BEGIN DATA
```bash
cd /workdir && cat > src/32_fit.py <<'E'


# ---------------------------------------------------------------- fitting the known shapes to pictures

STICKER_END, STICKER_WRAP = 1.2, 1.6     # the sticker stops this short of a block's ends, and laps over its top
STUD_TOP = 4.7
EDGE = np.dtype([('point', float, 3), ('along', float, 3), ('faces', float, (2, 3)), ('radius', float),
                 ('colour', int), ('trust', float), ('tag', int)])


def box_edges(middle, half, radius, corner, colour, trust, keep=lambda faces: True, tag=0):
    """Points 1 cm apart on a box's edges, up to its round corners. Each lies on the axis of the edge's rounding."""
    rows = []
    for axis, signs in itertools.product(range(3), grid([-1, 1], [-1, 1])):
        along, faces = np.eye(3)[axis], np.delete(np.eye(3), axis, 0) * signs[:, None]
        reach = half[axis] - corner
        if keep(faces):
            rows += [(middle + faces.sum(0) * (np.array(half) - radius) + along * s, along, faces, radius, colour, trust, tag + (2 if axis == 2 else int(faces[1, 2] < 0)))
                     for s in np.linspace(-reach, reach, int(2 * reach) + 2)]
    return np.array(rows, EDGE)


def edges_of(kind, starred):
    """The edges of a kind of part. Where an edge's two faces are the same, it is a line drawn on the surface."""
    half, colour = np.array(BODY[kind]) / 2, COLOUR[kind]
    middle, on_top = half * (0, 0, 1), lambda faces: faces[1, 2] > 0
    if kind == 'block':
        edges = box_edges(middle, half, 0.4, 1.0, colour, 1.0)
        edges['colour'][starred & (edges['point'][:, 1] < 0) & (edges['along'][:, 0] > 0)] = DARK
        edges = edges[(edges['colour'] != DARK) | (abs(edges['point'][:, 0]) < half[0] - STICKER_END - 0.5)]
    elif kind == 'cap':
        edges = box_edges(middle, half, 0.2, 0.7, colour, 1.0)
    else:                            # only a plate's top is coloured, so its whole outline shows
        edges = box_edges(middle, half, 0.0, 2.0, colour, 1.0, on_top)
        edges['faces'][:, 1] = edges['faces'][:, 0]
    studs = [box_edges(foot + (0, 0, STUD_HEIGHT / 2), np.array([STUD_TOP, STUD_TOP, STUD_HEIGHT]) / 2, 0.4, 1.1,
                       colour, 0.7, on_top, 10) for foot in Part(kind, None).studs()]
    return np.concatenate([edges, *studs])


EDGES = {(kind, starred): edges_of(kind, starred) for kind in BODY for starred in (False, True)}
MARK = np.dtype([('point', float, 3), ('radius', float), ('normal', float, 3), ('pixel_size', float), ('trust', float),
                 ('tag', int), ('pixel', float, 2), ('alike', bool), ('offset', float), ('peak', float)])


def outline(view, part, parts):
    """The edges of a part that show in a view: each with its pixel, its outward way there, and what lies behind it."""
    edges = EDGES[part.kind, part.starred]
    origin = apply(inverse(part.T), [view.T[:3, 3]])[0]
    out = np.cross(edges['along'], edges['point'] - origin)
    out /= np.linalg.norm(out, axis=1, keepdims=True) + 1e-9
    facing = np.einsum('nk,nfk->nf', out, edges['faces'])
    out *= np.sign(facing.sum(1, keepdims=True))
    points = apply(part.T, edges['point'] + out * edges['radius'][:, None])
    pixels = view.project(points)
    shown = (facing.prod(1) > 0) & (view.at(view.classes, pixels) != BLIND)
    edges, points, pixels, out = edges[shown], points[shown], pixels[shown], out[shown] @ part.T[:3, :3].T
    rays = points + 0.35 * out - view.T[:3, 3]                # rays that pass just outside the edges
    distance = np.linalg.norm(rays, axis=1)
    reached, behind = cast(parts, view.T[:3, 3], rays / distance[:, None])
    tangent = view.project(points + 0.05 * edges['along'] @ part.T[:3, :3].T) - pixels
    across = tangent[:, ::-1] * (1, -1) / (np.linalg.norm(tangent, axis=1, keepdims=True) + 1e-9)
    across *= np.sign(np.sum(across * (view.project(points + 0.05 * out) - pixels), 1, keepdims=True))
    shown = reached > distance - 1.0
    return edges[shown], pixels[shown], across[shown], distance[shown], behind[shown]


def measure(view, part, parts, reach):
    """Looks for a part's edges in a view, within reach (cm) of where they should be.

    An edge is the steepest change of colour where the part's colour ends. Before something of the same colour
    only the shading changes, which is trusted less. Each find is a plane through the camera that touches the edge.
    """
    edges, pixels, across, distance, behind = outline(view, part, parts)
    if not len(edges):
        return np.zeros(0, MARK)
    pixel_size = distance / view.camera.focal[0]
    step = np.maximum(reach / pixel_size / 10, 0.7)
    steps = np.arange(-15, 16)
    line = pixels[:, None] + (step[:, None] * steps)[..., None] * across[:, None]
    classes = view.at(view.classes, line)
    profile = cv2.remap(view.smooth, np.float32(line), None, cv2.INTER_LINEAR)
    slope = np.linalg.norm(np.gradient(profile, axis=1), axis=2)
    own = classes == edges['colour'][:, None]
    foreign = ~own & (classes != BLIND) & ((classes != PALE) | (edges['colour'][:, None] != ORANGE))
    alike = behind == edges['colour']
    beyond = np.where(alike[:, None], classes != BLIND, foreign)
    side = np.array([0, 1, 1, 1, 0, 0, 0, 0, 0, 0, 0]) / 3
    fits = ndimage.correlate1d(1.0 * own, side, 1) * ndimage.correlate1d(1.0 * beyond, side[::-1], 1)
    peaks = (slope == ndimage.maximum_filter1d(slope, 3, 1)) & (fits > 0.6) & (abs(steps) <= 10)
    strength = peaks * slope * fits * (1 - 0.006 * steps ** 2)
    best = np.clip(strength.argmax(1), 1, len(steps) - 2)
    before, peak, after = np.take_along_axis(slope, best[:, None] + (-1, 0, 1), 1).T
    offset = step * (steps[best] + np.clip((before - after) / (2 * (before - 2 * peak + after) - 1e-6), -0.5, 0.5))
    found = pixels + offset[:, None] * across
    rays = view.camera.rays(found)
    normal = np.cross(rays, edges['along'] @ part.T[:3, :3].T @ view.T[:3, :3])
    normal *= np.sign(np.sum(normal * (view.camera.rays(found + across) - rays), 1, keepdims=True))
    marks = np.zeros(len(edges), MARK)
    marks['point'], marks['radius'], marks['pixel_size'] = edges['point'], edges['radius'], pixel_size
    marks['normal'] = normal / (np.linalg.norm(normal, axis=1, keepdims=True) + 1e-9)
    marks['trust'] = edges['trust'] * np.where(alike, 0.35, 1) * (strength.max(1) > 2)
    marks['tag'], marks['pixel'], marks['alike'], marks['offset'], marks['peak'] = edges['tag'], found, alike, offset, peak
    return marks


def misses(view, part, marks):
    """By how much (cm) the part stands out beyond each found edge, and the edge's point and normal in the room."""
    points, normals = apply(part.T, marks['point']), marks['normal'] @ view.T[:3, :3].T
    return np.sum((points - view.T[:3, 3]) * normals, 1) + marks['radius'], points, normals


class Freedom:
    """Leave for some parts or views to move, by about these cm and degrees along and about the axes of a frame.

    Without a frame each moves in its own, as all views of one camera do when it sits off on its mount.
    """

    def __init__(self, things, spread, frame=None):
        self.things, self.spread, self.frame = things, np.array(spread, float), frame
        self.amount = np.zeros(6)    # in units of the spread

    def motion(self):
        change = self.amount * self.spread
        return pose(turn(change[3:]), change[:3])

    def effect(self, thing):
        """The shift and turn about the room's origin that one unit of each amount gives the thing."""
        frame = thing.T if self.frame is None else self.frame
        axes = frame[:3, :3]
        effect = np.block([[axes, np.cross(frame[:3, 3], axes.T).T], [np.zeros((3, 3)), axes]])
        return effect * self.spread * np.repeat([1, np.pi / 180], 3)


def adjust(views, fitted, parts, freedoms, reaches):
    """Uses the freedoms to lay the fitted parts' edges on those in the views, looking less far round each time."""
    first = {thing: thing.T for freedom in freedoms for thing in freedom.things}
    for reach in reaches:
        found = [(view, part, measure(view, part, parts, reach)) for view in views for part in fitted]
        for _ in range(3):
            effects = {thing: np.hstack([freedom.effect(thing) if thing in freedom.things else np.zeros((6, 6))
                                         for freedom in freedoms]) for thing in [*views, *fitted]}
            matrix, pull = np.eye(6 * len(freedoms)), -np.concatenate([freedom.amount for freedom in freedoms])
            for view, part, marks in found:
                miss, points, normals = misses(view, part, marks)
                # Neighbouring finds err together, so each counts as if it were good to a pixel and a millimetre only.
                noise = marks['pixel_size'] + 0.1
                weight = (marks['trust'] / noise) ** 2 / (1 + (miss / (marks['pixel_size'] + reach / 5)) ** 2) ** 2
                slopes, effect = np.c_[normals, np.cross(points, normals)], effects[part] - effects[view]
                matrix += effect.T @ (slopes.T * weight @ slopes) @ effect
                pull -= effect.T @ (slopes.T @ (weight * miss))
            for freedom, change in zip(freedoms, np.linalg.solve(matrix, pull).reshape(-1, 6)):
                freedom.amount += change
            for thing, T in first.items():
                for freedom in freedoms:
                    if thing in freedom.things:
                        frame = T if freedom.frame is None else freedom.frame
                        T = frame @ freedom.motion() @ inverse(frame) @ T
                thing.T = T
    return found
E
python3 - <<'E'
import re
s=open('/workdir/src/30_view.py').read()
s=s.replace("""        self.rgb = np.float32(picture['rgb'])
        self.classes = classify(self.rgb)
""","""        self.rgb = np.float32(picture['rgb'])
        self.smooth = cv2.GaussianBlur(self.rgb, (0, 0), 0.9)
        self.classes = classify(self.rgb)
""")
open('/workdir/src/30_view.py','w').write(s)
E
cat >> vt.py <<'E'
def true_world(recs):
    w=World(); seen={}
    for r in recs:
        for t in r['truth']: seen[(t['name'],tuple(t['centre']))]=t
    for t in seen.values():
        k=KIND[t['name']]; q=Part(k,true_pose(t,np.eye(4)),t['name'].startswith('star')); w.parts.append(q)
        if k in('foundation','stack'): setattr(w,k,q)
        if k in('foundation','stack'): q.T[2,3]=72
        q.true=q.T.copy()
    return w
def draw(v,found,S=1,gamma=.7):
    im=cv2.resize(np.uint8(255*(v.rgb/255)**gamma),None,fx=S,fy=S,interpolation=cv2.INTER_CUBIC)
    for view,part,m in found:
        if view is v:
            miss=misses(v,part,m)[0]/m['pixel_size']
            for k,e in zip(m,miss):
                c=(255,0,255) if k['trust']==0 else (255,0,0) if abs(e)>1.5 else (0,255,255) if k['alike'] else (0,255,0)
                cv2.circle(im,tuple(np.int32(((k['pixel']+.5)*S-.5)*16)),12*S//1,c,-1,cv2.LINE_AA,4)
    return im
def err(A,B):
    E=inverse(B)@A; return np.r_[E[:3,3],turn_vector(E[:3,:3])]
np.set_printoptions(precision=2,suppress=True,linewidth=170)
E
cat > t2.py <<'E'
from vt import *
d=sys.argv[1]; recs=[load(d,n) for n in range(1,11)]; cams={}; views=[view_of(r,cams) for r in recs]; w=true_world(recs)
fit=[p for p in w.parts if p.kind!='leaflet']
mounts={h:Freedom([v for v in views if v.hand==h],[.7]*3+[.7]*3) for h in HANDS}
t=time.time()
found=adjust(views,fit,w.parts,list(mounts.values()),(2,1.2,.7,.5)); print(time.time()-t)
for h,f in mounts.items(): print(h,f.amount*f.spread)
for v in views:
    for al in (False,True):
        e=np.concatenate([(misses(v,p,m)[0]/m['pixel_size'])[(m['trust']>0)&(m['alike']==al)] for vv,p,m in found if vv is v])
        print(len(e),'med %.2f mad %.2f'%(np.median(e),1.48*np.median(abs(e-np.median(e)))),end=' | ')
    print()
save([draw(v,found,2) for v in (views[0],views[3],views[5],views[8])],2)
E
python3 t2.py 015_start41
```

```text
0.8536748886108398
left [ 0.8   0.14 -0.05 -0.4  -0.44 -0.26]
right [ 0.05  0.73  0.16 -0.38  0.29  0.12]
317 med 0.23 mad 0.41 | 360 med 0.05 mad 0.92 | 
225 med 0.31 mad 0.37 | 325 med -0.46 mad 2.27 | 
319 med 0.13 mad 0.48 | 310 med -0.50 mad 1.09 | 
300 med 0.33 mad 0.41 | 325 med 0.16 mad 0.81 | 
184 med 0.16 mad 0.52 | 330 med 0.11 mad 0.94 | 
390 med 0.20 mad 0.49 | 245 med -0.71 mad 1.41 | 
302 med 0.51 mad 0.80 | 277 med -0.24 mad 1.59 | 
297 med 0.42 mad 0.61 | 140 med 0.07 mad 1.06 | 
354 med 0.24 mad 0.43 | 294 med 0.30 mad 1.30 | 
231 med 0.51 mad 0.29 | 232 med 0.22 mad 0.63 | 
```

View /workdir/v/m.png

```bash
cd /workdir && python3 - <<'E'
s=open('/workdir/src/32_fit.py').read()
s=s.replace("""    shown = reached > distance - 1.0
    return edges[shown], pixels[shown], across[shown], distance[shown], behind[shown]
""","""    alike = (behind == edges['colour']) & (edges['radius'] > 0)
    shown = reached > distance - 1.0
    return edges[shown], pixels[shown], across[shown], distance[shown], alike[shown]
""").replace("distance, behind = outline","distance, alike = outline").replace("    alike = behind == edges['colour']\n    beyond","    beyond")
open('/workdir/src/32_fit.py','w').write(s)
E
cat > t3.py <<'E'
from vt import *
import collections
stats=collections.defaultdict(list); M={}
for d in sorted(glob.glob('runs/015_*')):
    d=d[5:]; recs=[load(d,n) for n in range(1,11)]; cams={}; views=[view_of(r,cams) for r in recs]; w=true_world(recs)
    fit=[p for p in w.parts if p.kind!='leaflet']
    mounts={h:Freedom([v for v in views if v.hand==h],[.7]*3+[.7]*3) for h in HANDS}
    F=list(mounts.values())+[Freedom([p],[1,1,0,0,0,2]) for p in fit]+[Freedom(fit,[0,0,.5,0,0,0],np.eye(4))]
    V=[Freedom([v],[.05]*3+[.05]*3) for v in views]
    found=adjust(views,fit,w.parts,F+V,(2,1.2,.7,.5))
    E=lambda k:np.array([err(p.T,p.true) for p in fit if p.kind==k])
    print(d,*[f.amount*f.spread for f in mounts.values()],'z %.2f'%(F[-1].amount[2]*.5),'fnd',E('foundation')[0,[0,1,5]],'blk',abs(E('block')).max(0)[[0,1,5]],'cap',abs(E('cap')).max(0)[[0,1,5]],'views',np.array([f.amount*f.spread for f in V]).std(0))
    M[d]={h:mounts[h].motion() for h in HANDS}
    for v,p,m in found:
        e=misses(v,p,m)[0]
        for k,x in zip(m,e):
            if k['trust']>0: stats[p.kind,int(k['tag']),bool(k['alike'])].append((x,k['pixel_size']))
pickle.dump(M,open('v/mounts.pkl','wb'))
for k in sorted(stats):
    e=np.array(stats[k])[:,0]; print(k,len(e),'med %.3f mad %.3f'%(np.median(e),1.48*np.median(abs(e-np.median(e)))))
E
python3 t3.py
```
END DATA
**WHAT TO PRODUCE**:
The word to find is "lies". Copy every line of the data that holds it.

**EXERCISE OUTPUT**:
    """Points 1 cm apart on a box's edges, up to its round corners. Each lies on the axis of the edge's rounding."""
    """The edges of a part that show in a view: each with its pixel, its outward way there, and what lies behind it."""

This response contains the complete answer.